Six Killer Diseases of Childhood


Six Killer Diseases of Childhood


Children mostly affected by deadly diseases usually belong to under-developed or third world countries where proper medication and treatment is not readily available. One of the development goals of the UN was to reduce the mortality rate of children under the ages of 5.

Pediatric surgeons in Islamabad link this to the poor state of healthcare and lack of sufficient licensed and professional healthcare workers. Sometimes the vaccines cannot be distributed at the appropriate time in poorly developed countries which results in a higher mortality rate.

Many pharmaceutical companies have joined hands to provide life-saving vaccines to children. But there are still some diseases that cause more deaths than any other disease in children.

Such diseases are commonly referred to as killer diseases. For such diseases, prompt treatment is required and needed. Here are six killer diseases of childhood known worldwide:

  • Pneumonia

Pneumonia is basically the killer of the lungs. It is a severe bacterial infection that causes inflammation of the lungs and causes them to fill up with fluid. Severe pneumonia can kill almost anyone regardless of age. But it still kills more children worldwide than any other disease. Sometimes hospitalization is required to treat children with pneumonia.

The infant mortality rate due to pneumonia has fallen under one million. Malnutrition is the biggest risk factor. Since medication is not abruptly available in case any child falls ill.

  • Diarrhea

Diarrhea can be caused by a viral infection or a bacterial infection. Rotavirus and E. coli being the biggest suspect. Poor sanitation and hygiene conditions are the biggest cause of diarrhea. Contaminated water can cause the spread of infection in the body. Diarrhea can cause dehydration in the children which would need prompt treatment.

The infant mortality rate due to diarrhea has fallen under 500,000. Diarrhea induced death ratio is about 70 percent. Diarrhea along with Pneumonia kills more children than any other disease.

  • Malaria

Malaria occurs due to an infected female mosquito bite. It is a tropical disease and is most common in Asian and tropical countries. Malaria causes a high fever along with chills. These symptoms are accompanied by severe diarrhea and vomiting. The intensity of symptoms can lead to dehydration and muscle pains and cramps.

The infant mortality rate due to malaria falls a little over 300,000. Due to treatment and preventive methods, the mortality rate of malaria has dropped almost under 60 percent.

  • Meningitis

Like diarrhea, meningitis can also be caused by both bacterial or viral infections. The most common of both being the bacterial version. Meningitis occurs when the brain and spinal cord are affected by the infection. Meningitis is more deadly and can cause death instantly. Antibiotics and vaccines can be treated with meningitis but it still needs extra care. Regardless, of that many children still die due to meningitis.
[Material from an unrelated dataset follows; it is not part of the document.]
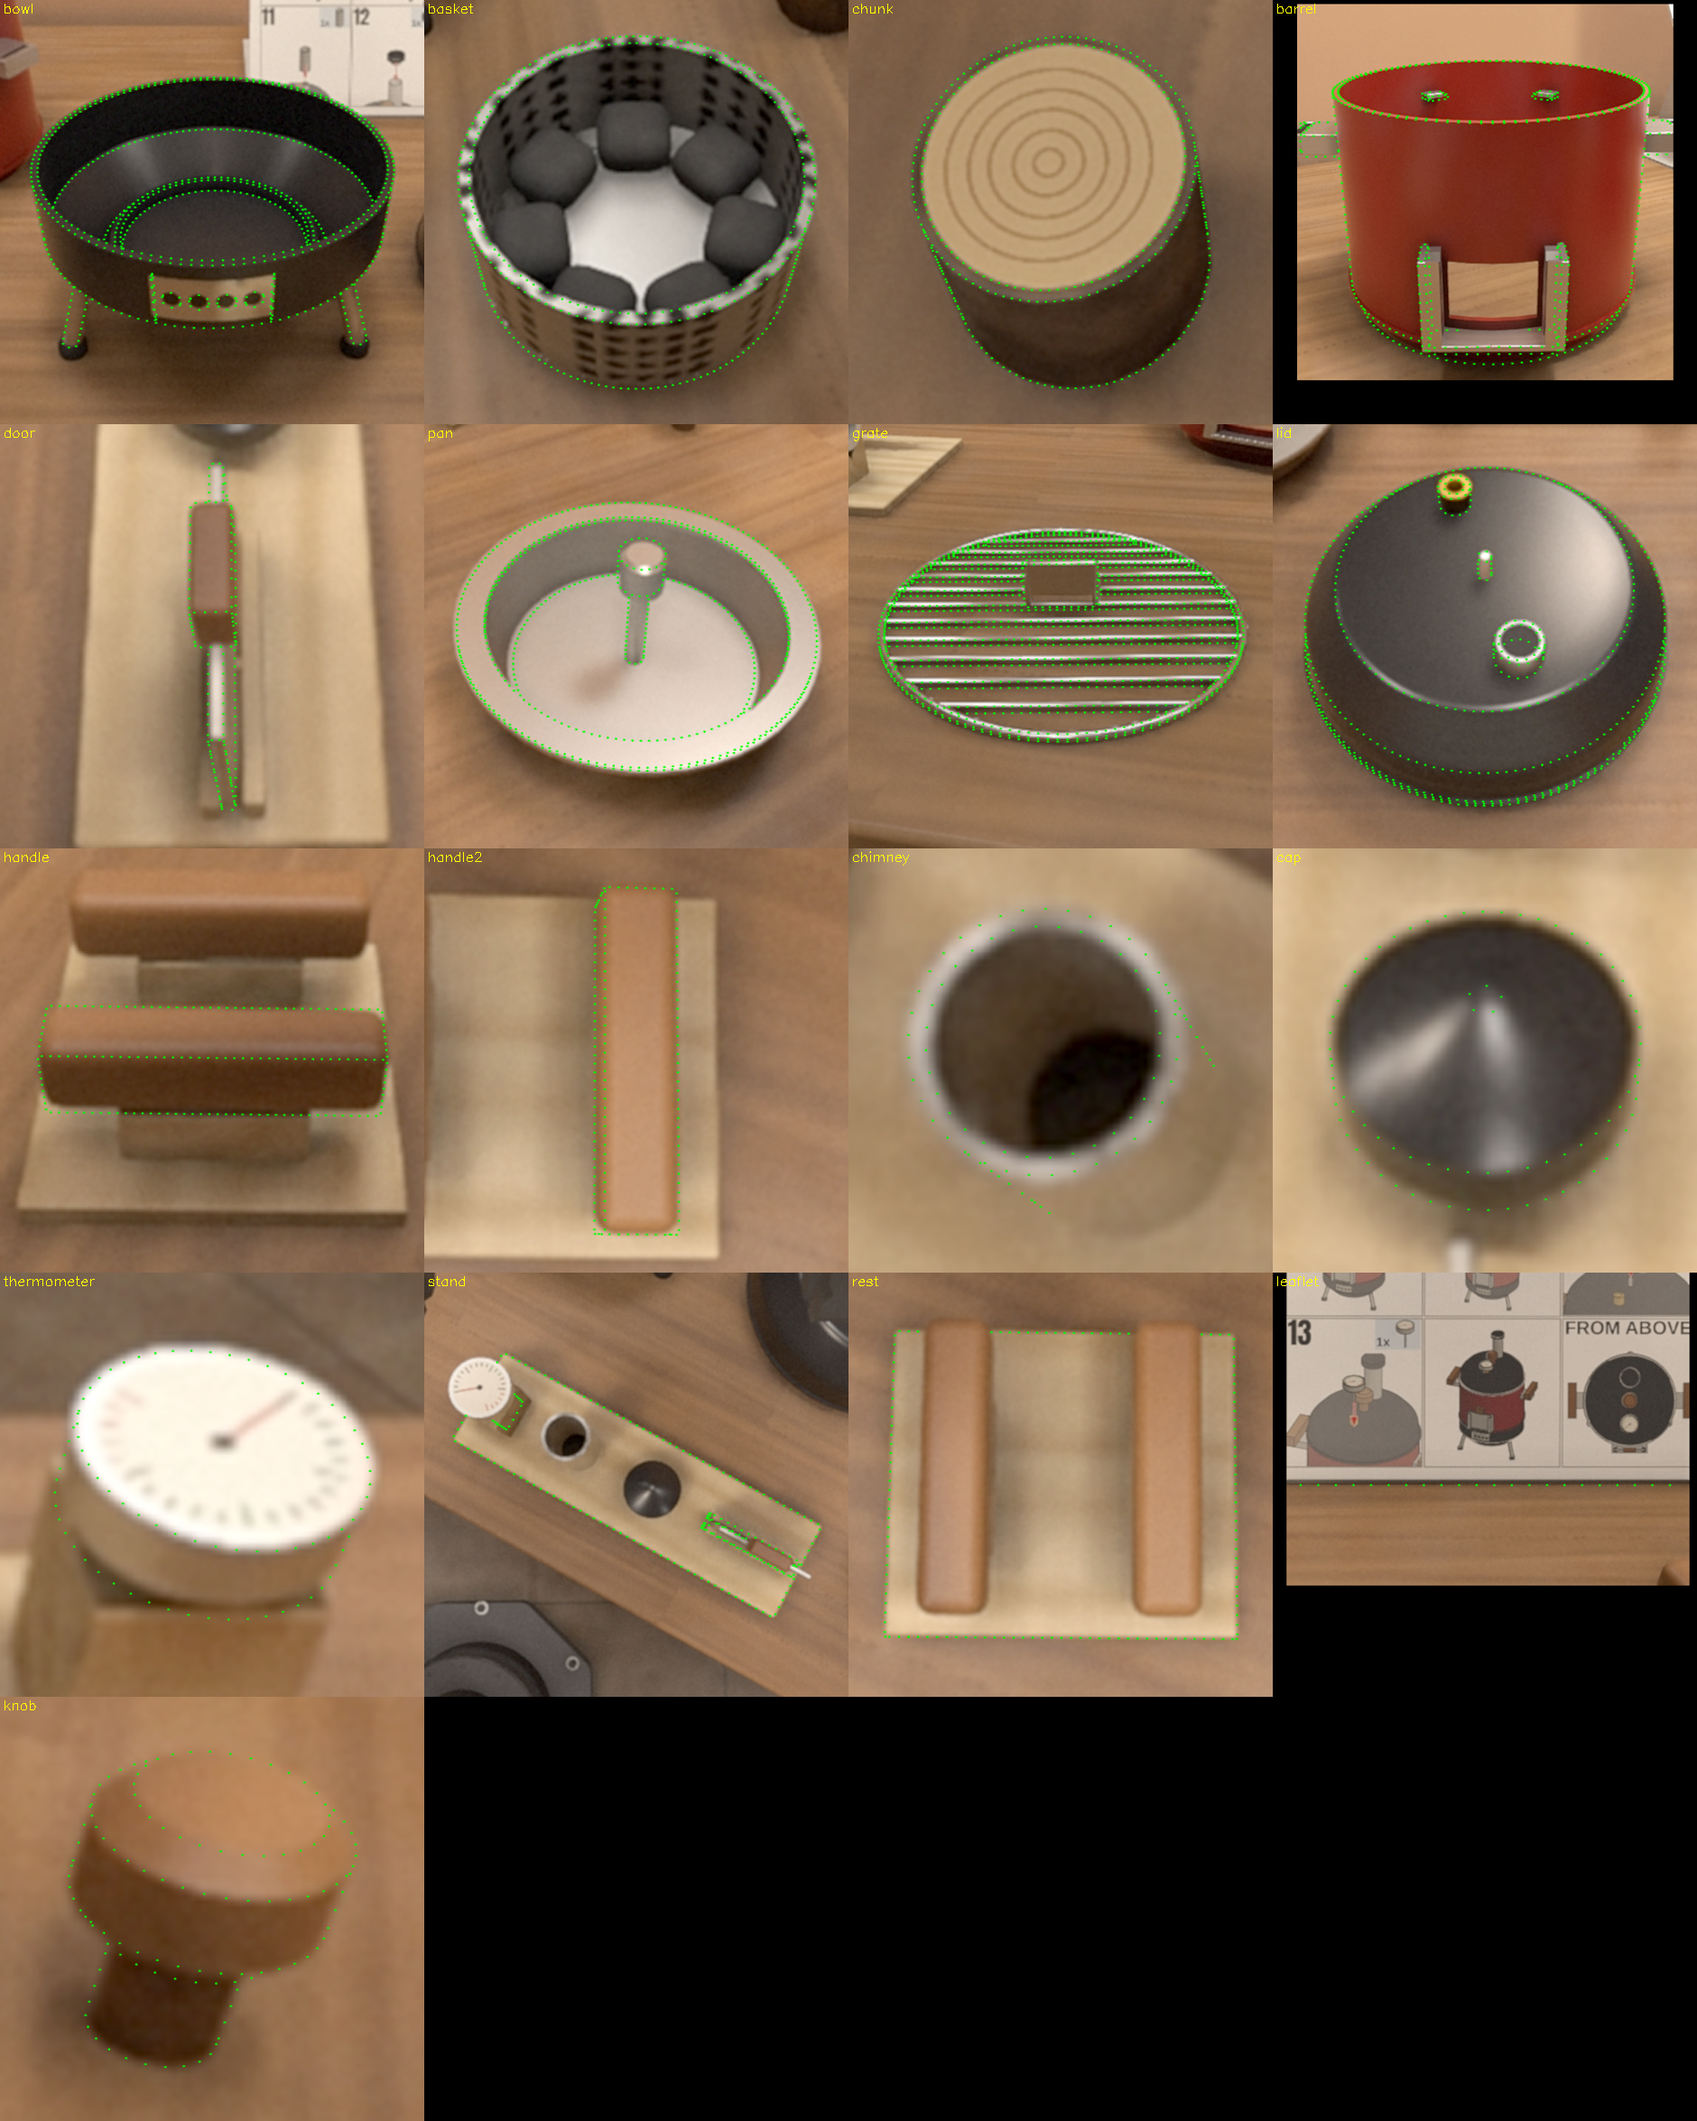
The infant mortality rate is a little over 110,000. Six different strains of the bacteria can cause meningitis. The infection spreads as quickly as it kills.

  • HIV

HIV is one of those diseases that has no definite cure. HIV weakens the immune system immensely. The most common mode of transmission is through sexual contact, or contaminated syringes, or through bodily fluids. HIV is transmitted in the fetus through the mother who is an HIV carrier. The child born will automatically be HIV positive. It can also be transmitted during breastfeeding.

The infant mortality rate is under 100,000. Tuberculosis is associated with HIV as a complication which is the leading cause of death among people.

  • Measles

Measles is a highly contagious viral infection. The mode of transmission is air and direct contact. Measles appears as an itch less rash with small white spots. The first sign is of high fever. Vitamin A deficiency along with Measles is a deadly combination. It especially affects malnourished children. The symptoms can last up to 10 days. Fever can be as high as 104 Degree Fahrenheit.

The infant mortality rate is less than 75,000. More deaths occur from measles in underdeveloped countries. Vaccination programs have been developed for measles which has controlled the spread of the disease to large amounts.

Malnourished children in third world countries develop many diseases due to the lack of a well-balanced health infrastructure which leads to more deaths than births. Steps to overcome such situations are being taken by the UN.